Back to school


By Nigel Savage

01 October 2012 at 14:50 BST


The mishmash of global legal education regimes needs to be unified for the sake of efficient international business, argues Nigel Savage, who calls on the International Bar Association to take a lead role in levelling the playing field

Despite the global recession there has never been a better time for the growth of employment in the international legal services market.
Opportunities range across all levels, not just the recruitment of aspiring young practitioners. In varying degrees the global trends are shaping new patterns of employment and recruitment, including: increased segmentation and specialisation, the emergence of new business models, reductions in state legal aid, commoditisation/outsourcing and the impact of technology and the willingness of students to ‘qualification shop’.
One of the problems is that, by and large, professional regulators aren’t very good at strategy and the legal education systems they oversee are generally accidents of historic development, and almost never the result of clearly articulated policy changes.

Rooted in academia

The best example of strategic change was the English Law Society’s introduction of the legal practice course in the early 1990s, which changed the face of professional legal education.
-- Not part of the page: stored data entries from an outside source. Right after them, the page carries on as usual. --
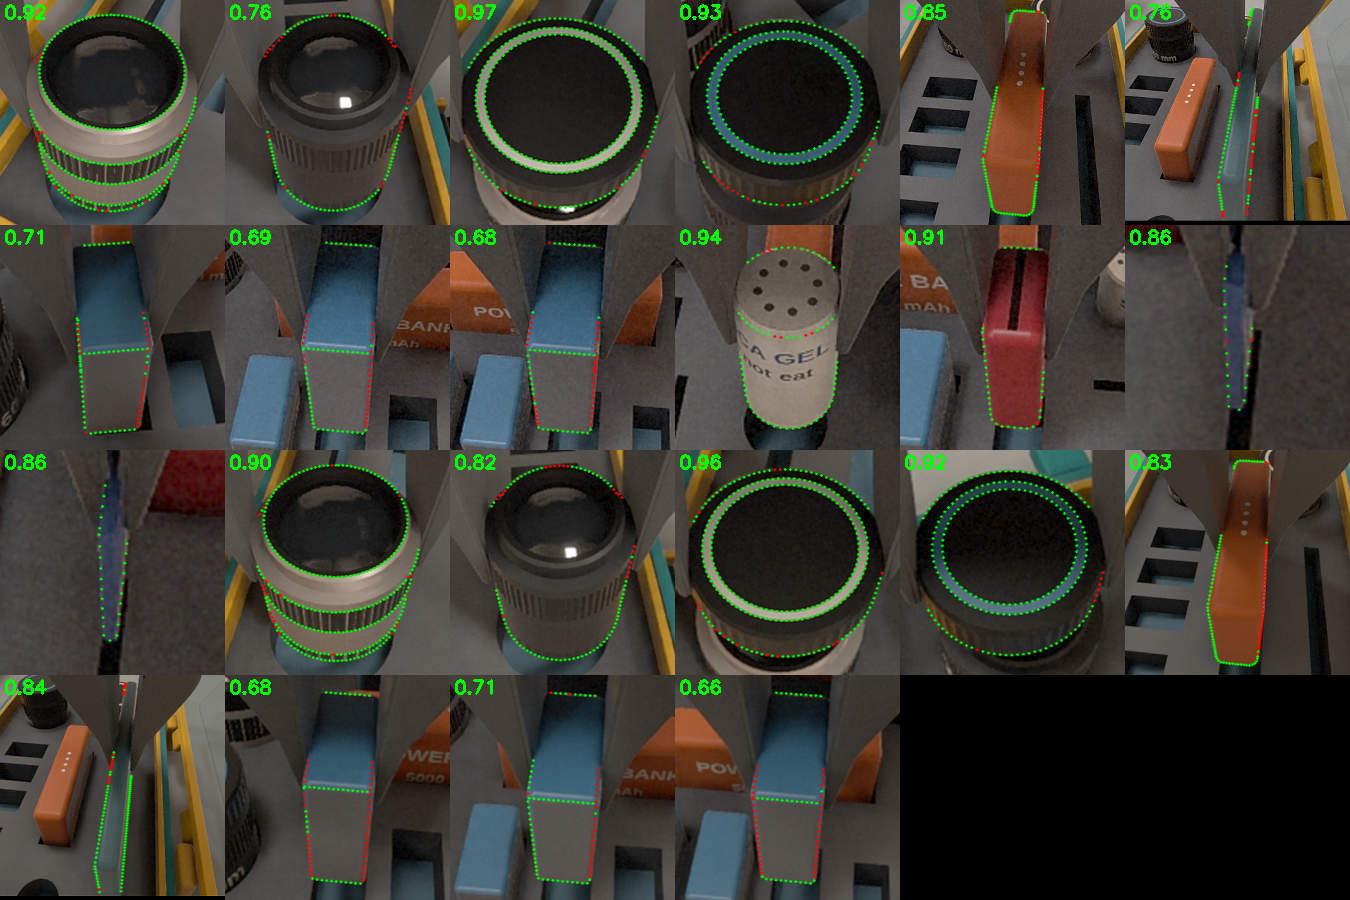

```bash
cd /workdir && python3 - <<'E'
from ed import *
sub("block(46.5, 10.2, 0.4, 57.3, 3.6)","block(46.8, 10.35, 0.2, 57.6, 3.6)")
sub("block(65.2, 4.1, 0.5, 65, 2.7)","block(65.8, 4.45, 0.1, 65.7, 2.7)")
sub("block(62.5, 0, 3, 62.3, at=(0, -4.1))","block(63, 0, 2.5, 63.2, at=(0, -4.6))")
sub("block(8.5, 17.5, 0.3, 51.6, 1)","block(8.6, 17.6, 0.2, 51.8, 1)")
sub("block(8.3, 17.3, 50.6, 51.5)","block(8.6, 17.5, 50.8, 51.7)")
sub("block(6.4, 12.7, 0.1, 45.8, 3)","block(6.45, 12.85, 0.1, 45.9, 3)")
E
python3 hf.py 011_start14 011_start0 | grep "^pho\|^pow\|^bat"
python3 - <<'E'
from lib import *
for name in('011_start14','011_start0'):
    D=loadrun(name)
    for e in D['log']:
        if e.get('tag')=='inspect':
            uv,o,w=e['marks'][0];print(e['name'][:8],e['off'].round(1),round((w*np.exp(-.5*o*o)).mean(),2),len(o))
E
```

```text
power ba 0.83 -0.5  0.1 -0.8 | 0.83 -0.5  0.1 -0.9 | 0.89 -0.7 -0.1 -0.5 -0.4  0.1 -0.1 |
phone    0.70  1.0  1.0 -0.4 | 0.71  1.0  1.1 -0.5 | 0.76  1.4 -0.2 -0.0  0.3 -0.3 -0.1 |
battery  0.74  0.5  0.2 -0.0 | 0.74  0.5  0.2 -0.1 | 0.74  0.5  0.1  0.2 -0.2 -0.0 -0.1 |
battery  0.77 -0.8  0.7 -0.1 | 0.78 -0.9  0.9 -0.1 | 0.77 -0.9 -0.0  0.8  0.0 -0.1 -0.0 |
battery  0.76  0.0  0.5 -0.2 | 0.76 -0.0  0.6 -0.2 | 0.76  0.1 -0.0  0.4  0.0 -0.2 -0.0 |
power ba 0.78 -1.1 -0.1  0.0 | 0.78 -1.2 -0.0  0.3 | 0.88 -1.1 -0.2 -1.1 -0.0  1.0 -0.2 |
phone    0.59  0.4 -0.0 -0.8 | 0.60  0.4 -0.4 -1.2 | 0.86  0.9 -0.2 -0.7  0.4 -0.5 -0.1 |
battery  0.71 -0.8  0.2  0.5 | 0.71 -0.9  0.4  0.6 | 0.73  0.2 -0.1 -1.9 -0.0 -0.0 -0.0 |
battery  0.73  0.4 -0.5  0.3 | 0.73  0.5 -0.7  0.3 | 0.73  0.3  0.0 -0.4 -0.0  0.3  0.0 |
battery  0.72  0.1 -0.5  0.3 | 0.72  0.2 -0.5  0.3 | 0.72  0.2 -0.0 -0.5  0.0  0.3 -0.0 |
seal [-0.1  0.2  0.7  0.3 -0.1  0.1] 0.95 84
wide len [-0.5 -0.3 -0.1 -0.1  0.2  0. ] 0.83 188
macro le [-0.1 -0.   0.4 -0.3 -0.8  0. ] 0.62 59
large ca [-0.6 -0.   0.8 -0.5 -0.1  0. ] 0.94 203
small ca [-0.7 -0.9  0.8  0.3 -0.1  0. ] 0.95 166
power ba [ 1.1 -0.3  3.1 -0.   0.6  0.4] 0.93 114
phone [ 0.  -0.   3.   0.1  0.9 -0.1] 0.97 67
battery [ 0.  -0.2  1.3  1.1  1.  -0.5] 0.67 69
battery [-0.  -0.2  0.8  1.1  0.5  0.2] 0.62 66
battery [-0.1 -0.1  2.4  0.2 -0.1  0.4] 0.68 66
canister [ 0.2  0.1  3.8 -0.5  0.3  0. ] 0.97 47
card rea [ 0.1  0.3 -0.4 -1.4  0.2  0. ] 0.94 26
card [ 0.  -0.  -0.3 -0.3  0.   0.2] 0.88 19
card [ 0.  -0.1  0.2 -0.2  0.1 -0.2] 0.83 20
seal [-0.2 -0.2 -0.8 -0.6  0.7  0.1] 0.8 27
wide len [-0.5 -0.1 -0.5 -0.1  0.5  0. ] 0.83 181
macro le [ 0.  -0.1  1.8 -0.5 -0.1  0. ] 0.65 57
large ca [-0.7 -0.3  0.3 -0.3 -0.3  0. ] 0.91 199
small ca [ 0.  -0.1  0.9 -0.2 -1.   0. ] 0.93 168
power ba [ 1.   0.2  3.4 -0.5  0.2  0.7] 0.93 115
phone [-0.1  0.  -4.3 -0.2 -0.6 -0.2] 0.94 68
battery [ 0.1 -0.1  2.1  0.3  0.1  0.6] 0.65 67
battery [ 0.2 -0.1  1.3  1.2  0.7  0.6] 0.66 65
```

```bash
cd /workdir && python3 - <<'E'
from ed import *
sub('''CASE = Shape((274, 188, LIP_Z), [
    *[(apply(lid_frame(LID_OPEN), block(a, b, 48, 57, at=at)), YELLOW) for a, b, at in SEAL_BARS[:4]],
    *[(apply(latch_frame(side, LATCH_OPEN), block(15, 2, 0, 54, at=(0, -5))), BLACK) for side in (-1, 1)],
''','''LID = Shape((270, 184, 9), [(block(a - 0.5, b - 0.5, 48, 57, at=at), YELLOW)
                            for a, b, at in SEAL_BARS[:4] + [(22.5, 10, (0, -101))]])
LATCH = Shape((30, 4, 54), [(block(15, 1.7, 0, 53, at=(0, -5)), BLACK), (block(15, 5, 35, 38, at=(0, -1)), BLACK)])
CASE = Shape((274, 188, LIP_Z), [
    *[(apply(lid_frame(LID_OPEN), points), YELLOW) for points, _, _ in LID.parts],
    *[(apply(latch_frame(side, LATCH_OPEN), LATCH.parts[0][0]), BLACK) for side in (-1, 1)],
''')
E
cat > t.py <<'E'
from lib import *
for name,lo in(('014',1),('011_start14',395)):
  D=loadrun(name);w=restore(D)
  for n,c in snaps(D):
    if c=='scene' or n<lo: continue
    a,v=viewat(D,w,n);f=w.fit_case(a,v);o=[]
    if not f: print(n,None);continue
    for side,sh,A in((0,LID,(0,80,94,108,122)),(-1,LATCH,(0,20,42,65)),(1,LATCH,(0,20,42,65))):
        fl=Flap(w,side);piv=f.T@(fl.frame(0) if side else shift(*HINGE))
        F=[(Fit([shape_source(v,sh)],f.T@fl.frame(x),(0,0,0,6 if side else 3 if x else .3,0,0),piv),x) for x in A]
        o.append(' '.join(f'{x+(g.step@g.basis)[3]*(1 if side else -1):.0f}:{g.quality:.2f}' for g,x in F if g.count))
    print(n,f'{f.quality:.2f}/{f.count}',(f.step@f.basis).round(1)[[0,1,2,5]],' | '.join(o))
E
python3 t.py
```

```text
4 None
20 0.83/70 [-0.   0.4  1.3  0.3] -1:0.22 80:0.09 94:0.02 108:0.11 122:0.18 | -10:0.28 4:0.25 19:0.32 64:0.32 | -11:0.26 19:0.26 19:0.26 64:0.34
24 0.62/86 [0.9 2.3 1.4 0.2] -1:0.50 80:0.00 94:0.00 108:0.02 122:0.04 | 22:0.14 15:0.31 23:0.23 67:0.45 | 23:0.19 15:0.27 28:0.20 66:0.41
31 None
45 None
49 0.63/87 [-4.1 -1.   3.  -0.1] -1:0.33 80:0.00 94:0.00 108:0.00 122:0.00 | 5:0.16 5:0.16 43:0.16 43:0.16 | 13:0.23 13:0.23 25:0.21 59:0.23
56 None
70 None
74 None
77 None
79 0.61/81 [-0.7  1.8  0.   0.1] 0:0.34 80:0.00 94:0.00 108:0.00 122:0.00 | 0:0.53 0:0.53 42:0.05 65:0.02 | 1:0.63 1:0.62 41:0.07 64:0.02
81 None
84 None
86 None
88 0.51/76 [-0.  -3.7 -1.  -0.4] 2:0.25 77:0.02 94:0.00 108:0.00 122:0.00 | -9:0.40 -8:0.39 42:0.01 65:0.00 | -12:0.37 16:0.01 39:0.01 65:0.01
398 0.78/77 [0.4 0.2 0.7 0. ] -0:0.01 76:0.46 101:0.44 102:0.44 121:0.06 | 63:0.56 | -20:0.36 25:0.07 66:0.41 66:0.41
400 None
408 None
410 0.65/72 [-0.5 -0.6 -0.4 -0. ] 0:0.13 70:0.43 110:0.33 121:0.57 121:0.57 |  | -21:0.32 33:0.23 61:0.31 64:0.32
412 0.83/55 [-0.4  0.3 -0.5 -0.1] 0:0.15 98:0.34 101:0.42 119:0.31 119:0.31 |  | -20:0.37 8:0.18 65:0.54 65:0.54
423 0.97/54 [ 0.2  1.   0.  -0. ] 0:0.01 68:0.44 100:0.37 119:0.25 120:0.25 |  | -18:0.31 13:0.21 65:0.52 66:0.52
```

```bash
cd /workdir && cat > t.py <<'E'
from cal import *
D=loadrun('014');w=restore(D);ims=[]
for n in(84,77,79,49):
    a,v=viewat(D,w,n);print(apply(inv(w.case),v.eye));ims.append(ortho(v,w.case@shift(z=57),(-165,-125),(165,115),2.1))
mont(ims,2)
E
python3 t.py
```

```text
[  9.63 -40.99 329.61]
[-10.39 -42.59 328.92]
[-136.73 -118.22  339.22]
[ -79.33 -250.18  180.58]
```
Law firms have had a major influence on its development, rather than it being the product of ivory tower self-indulgence, with academics designing a course for their own enjoyment.
In the US, the American Bar Association has been a source of conservatism in the development of JD programmes and the route to qualification is jealously guarded by the courts and local bars of the 50 individual states.
Meanwhile, on continental Europe, legal education regimes are almost as disparate as the number of countries themselves, with one common feature: for the most part they remain rooted in academia at the expense of practice-orientated teaching. In the Far East, again there is a wide spectrum – Hong Kong and Singapore turn out high-quality global commercial lawyers, while in China there is almost no vocational education.
Against the backdrop of this jumble of regimes, deals are being cut across jurisdictions by lawyers who have received varying qualities of training. It is a problem borne out of the almost unavoidable self-interest of domestic regulators, who have their own internal objectives, compromises and vested interests with which to contend.
So there is an overriding need for strong, independent leadership that can consider the issues free from the baggage of historical parochial prejudices. One of the problems that lawyers face is that by the nature of their training they always look backwards for their solutions rather than confronting real-world issues.
Perhaps in all this, there is a leadership role for the IBA. Such an institution could address the issue of what is the right response in the market for legal education and how best students can be prepared for that market. And crucially linked to that point is this core question: what do lawyers do and how do we ensure they do it consistently and well?
In England, historically, recruitment of overseas lawyers – largely from the old Commonwealth, who re-qualified as English solicitors – fuelled considerable growth of the City of London’s legal sector. However, over the past few years, the balance has begun to shift.
Much of the boom in the legal profession globally is being generated in the new emerging hubs. Lawyers in those jurisdictions are probably practising English law on many of their deals and many of those young practitioners may wish to reinforce their aspirations to be ‘global lawyers’ by gaining either an English or US qualification.
The New York bar authorities allow foreign lawyers to fly in and sit the state’s qualifying exam provided those lawyers have a pre-approved degree. As a result, the New York bar is becoming the global qualification of choice because it is so accessible. English law firms – and English law schools – are disadvantaged in this battle because the solicitors’ profession still requires students to complete an apprenticeship/training contract. Indeed, US law schools have recognised this flaw in the English model and are commercially exploiting it by promoting post-graduate programmes across the globe.

Best young brains

Because the US profession has no requirement for workplace training, it is at a huge advantage when it comes to luring the best young brains from around the globe. And that could lead to New York law usurping English law as the global law of choice among international legal practices and businesses.
For example, a young Singaporean lawyer – having qualified
at the New York bar – is surely going to be more inclined, if given the option, to put a deal through under New York rather than English law.
But it is not entirely smooth sailing for the Americans and they are not making it easy on themselves – or at least that is the case in the major jurisdiction of New York. The state bar authorities have recently approved a scheme demanding that aspiring students complete 50 hours of pro bono service before being allowed to qualify at the local bar. That might be a relatively easy hurdle for domestic students to leap, but potentially a thoroughly off-putting barrier for students from overseas.
Perhaps a solution would be the creation of a globally recognised transactional lawyer qualification, which leaves issues such as advocacy and litigation rights to domestic legal profession regulators. For the sake of efficiency in an ever-competitive international business market, the legal profession needs a level qualification process playing field across the major jurisdictions. Perhaps the IBA has a role to play in this.